By Sarah Watson
Moline Dispatch and Rock Island Argus
SCOTT COUNTY, Ill. — The nonprofit ambulance service MEDIC EMS will become part of Scott County government, starting Jan. 1.
If all goes smoothly, 911 callers won’t notice any difference.
For anyone expecting an ambulance, one will arrive, emphasized Paul Andorf, the director of MEDIC EMS of Scott County.
“It should be seamless,” Andorf said. “There’s no loss of service for anybody.”
For years, MEDIC and local government leaders have considered bringing the nonprofit emergency transportation service under the umbrella of a government entity to steady the organization’s finances as it faces higher costs and lower revenue.
In 2022, MEDIC appealed to the county and cities to make ambulance service part of local government.
County supervisors voted in April to absorb MEDIC and in August hired Andorf, a 27-year MEDIC employee, to lead the new department. His predecessor, Linda Frederiksen, will retire with the transition.
With the transition has come a lot of logistics planning.
On Jan. 1 , about 154 MEDIC employees and volunteers will become employees of or volunteers for the county, Andorf said. That’ll change employees’ health care and retirement benefits.
That number includes 26 volunteers, 16 dispatch employees, 53 paramedics, 36 EMTs, five people in the transportation division and 10 administrative staff, Andorf said.
Nineteen ambulance vehicles will transition, too, he said.
MEDIC’s contracts with area hospitals, nursing homes, and hospice centers for transports will also transition.
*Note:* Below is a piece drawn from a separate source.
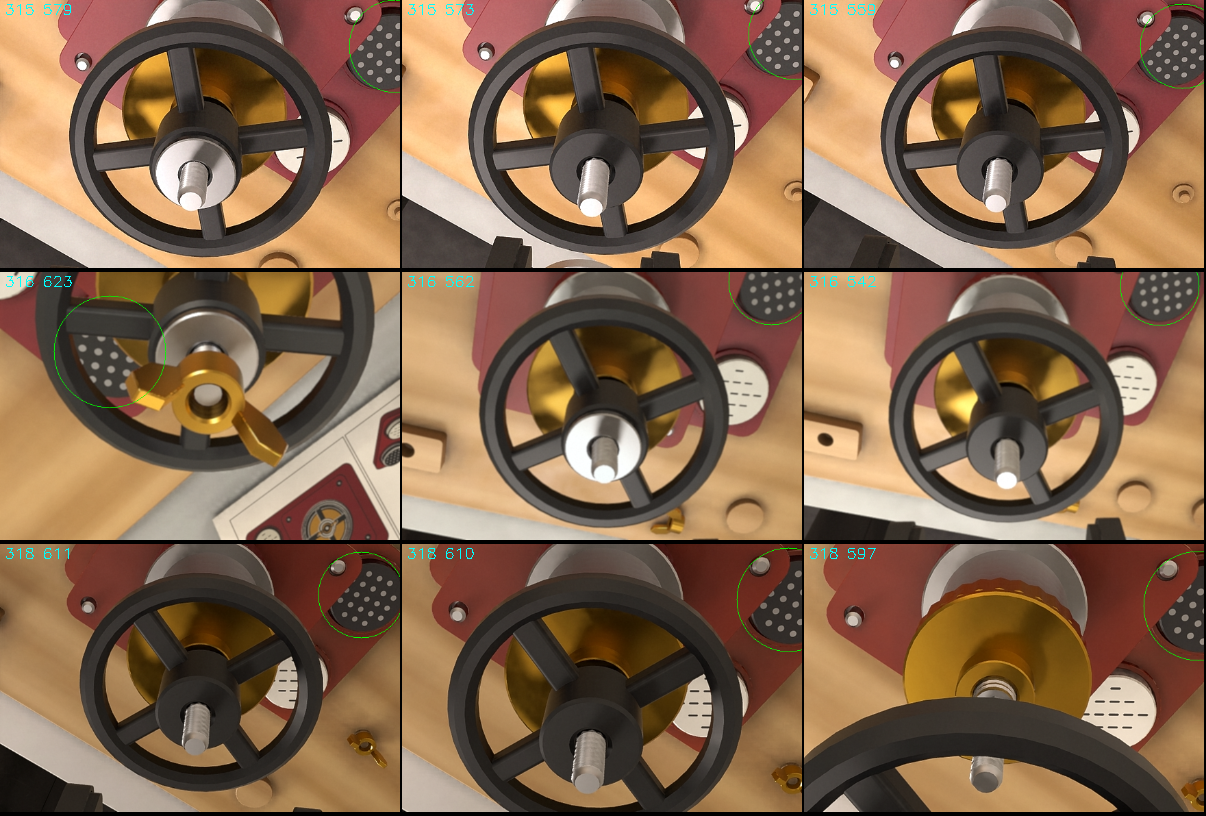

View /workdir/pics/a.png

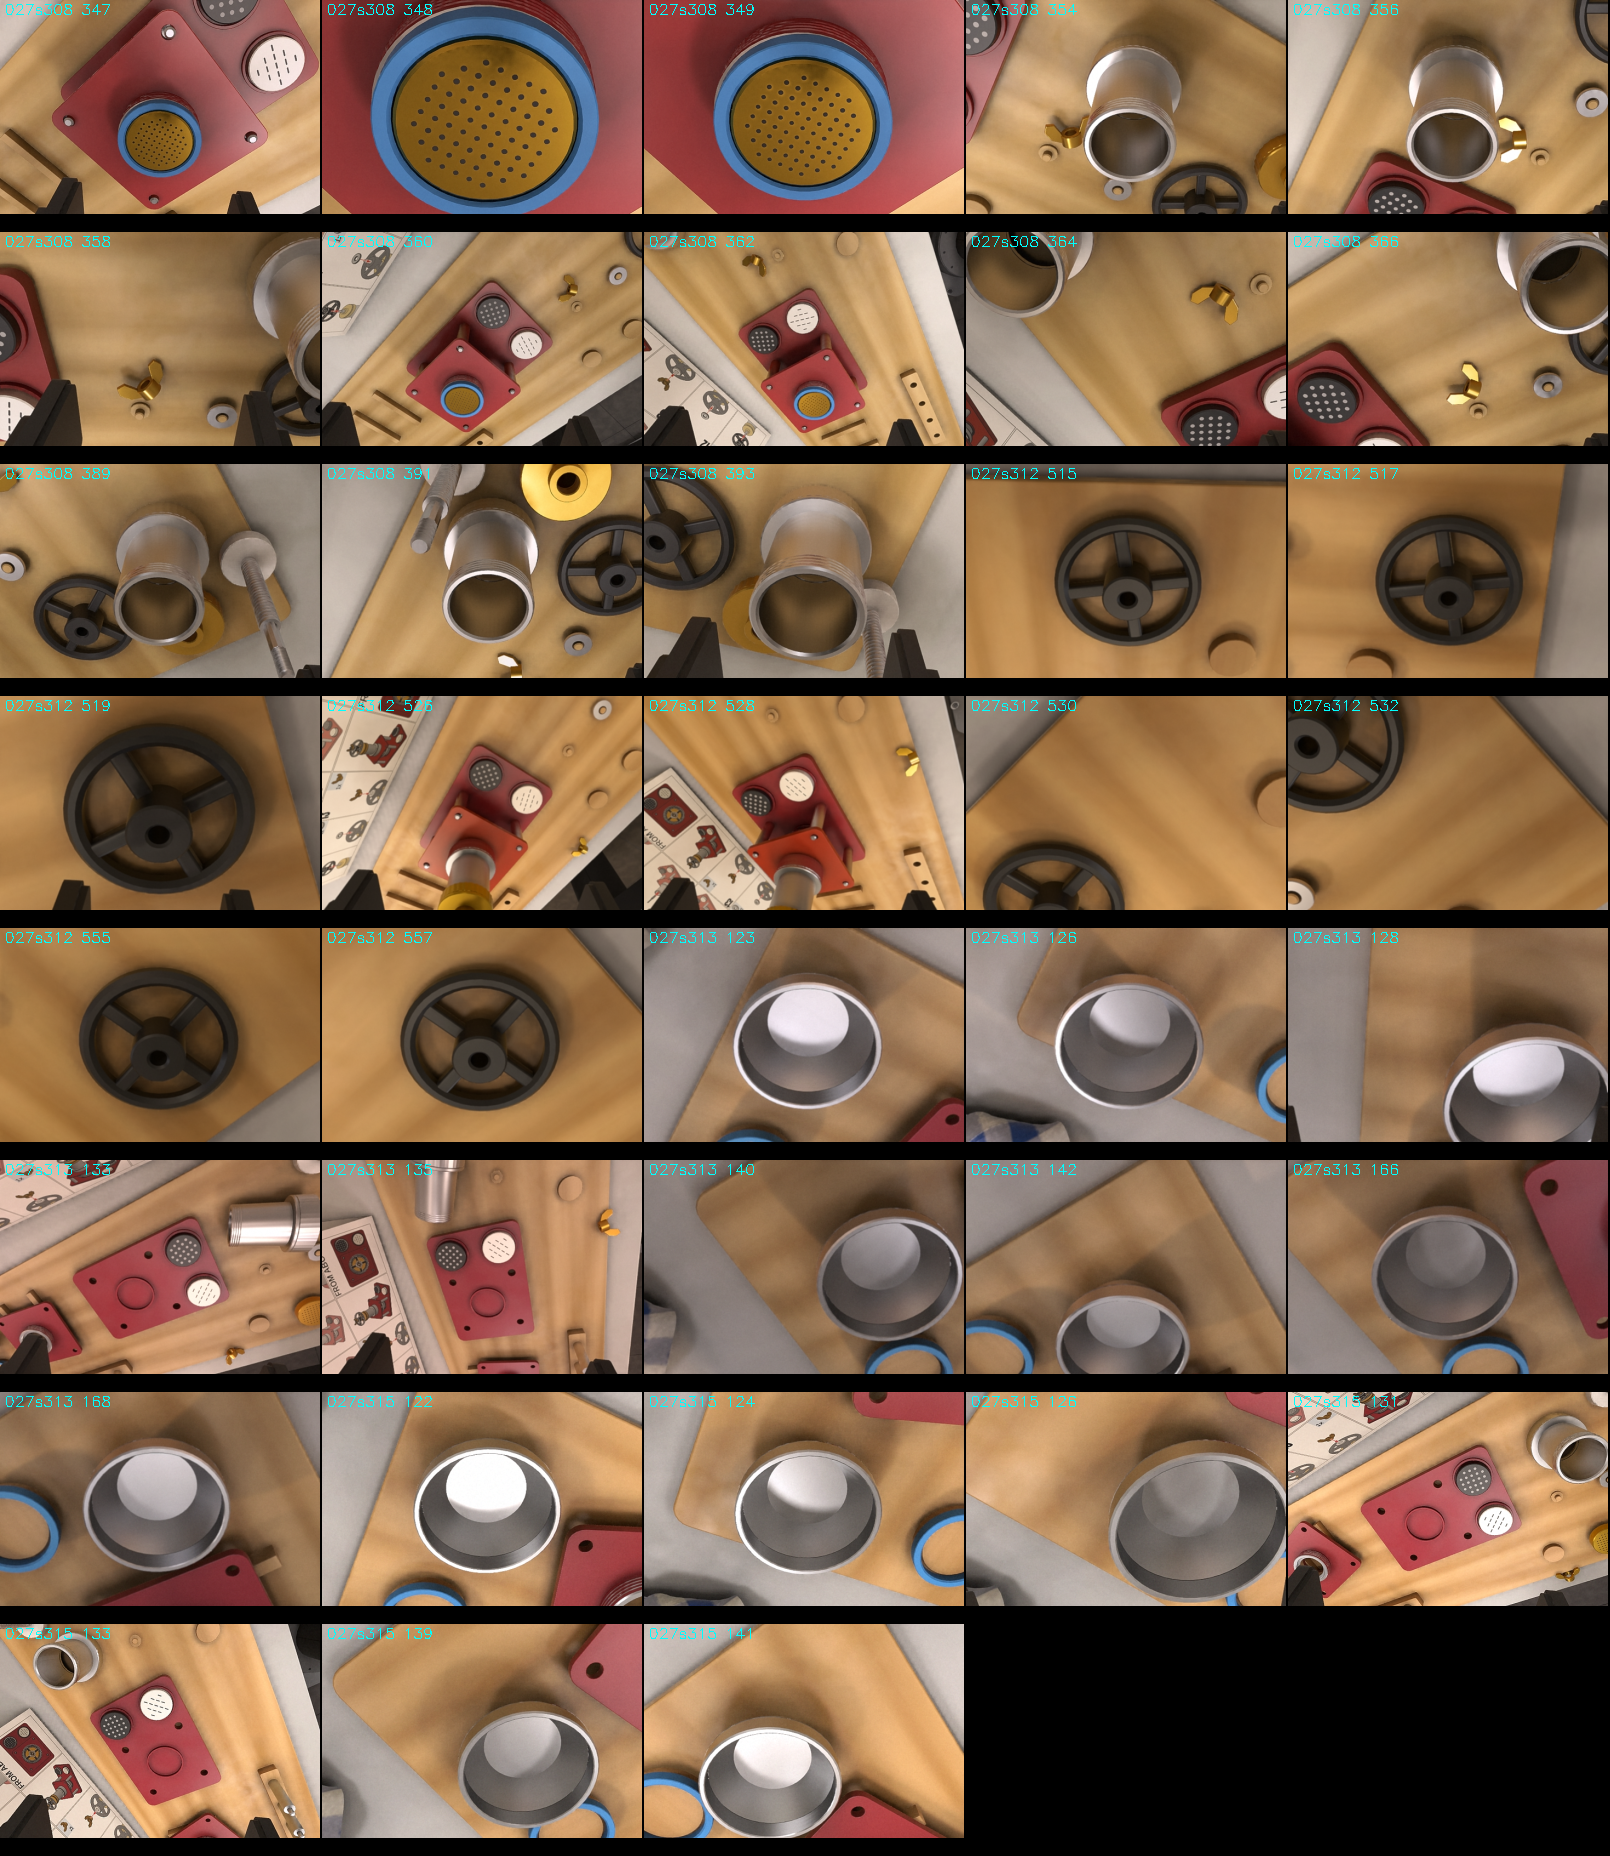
The ambulance service contracts to transport patients to a destination — for example: delivering patients from a hospital to a nursing home.
MEDIC covers some Muscatine territory, and that coverage will remain the same, too, Andorf said.
The supervisors have approved asset transitions, mutual aid agreements and contracts in the past few months.
“Everything is status quo,” Andorf said.
What’s next?
Once Jan. 1 sails by, Andorf plans to set his sights on unlocking government funding for MEDIC.
One such program is Ground Emergency Medical Transport funding, authorized by the Iowa Legislature in 2018.
The program is administered by the Iowa Health and Human Services Department. Publicly owned or operated ambulance services can get extra payments to help cover the gap between the cost of transporting patients in emergencies and what they receive from Medicaid.
Cost reports are due annually by the end of November, according to the state’s website.
As a county department, the ambulance agency can also use the Iowa setoff program to collect a portion of tax refunds and casino and lottery winnings from people who are delinquent on their ambulance bills, Andorf said. It’s a program not available to nonprofits.
“It helps offset those expenses,” Andorf said. “Those people are usually the ones we send to collections that don’t want to pay the bill.”